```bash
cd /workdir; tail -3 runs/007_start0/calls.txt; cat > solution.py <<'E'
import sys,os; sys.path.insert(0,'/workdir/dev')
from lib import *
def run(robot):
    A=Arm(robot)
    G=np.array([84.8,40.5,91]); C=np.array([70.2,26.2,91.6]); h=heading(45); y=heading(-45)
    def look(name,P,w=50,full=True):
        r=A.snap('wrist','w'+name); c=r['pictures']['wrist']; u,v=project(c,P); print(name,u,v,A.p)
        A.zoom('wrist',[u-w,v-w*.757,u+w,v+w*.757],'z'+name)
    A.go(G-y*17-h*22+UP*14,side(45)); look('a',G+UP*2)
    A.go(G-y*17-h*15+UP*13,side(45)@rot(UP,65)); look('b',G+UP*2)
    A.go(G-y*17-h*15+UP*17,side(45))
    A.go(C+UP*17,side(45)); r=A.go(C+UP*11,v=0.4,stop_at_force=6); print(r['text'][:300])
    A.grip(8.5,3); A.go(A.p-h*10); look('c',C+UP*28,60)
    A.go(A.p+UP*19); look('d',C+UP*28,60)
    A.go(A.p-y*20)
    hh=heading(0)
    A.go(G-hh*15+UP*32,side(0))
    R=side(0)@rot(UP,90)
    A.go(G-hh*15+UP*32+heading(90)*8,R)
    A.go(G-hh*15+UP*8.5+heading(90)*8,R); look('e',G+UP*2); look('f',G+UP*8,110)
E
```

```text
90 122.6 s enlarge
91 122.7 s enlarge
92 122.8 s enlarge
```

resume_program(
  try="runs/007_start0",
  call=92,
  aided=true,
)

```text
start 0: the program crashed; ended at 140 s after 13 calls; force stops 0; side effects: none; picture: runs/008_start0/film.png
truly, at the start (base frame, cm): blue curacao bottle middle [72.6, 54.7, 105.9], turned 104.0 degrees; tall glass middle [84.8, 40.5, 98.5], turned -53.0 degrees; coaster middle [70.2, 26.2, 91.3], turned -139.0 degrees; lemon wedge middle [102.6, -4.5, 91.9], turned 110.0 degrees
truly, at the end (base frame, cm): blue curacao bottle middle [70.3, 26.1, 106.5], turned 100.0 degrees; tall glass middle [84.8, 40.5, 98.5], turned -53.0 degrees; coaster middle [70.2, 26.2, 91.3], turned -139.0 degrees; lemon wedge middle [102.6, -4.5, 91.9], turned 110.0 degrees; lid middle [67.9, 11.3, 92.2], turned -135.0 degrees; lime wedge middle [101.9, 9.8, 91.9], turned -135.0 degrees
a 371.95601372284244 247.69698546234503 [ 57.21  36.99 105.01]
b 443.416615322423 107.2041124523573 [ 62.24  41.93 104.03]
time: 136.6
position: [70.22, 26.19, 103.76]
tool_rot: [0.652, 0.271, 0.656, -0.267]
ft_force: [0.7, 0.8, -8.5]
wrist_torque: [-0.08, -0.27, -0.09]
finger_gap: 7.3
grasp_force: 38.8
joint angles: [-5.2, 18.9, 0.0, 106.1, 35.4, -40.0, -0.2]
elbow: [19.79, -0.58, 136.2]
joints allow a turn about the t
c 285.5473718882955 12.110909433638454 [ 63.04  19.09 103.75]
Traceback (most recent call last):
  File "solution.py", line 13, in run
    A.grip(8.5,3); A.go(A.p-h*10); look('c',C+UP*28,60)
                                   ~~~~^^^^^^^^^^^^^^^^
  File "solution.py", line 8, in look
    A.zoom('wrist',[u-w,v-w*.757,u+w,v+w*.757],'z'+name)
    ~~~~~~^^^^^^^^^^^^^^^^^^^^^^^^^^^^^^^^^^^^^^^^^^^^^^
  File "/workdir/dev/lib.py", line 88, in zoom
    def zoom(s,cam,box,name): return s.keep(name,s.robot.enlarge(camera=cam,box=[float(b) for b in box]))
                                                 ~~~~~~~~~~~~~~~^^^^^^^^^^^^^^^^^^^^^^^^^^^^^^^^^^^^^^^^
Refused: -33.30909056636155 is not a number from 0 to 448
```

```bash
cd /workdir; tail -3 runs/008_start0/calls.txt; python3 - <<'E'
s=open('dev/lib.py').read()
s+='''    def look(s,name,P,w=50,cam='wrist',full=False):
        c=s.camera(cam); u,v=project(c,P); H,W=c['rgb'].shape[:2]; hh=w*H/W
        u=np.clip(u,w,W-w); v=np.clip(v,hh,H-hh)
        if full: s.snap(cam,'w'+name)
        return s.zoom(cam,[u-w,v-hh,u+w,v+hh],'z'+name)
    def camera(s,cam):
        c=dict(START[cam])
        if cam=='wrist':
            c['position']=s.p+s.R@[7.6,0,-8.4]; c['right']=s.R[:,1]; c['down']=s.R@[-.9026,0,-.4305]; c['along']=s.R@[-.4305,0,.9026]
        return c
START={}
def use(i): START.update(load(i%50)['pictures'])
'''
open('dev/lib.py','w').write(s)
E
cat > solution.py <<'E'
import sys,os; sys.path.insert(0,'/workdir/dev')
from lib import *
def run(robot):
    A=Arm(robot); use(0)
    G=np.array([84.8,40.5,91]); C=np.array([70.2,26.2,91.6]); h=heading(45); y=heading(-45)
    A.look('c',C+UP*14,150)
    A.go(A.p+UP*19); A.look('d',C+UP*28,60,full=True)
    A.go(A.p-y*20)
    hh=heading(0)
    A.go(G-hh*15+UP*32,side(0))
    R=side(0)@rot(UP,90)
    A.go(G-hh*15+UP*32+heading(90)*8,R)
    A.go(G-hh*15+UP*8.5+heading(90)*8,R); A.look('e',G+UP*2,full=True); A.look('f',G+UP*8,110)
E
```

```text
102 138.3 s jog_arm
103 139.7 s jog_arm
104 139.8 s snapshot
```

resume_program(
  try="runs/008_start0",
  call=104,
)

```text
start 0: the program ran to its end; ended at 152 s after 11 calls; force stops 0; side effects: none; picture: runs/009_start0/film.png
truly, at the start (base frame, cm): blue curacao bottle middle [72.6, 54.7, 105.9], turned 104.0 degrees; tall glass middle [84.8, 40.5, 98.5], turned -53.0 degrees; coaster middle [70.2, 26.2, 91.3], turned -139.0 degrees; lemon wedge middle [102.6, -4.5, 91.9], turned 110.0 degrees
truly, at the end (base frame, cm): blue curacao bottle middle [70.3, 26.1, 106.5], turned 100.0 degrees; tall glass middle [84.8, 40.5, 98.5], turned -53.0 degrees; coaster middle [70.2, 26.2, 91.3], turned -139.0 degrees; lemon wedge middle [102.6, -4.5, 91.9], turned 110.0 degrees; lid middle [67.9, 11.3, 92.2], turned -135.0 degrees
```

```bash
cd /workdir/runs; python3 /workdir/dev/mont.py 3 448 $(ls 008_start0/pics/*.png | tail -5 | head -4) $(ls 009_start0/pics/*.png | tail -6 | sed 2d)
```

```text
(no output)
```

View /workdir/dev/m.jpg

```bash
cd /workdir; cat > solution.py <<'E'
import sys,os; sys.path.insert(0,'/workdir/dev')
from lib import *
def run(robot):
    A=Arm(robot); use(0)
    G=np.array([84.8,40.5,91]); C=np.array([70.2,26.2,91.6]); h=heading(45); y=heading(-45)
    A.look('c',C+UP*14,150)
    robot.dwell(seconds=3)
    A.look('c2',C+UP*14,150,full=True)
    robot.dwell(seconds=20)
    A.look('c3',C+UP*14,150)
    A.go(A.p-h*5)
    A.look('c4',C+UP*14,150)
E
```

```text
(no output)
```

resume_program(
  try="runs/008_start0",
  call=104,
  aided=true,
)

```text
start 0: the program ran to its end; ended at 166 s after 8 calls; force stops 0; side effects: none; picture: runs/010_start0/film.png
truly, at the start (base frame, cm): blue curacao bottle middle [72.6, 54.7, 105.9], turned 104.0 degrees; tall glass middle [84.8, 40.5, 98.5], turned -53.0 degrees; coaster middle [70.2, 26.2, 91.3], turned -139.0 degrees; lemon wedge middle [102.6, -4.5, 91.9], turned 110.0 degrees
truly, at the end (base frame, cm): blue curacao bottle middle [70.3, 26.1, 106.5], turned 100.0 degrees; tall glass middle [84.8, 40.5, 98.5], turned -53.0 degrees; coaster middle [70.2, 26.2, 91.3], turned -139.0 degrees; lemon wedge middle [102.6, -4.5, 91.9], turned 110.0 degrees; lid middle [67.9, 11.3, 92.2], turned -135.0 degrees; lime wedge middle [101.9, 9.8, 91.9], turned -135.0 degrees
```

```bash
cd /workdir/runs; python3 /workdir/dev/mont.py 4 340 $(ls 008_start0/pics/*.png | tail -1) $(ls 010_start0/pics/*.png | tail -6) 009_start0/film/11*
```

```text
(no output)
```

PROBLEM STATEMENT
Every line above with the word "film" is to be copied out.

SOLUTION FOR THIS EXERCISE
start 0: the program crashed; ended at 140 s after 13 calls; force stops 0; side effects: none; picture: runs/008_start0/film.png
start 0: the program ran to its end; ended at 152 s after 11 calls; force stops 0; side effects: none; picture: runs/009_start0/film.png
start 0: the program ran to its end; ended at 166 s after 8 calls; force stops 0; side effects: none; picture: runs/010_start0/film.png
cd /workdir/runs; python3 /workdir/dev/mont.py 4 340 $(ls 008_start0/pics/*.png | tail -1) $(ls 010_start0/pics/*.png | tail -6) 009_start0/film/11*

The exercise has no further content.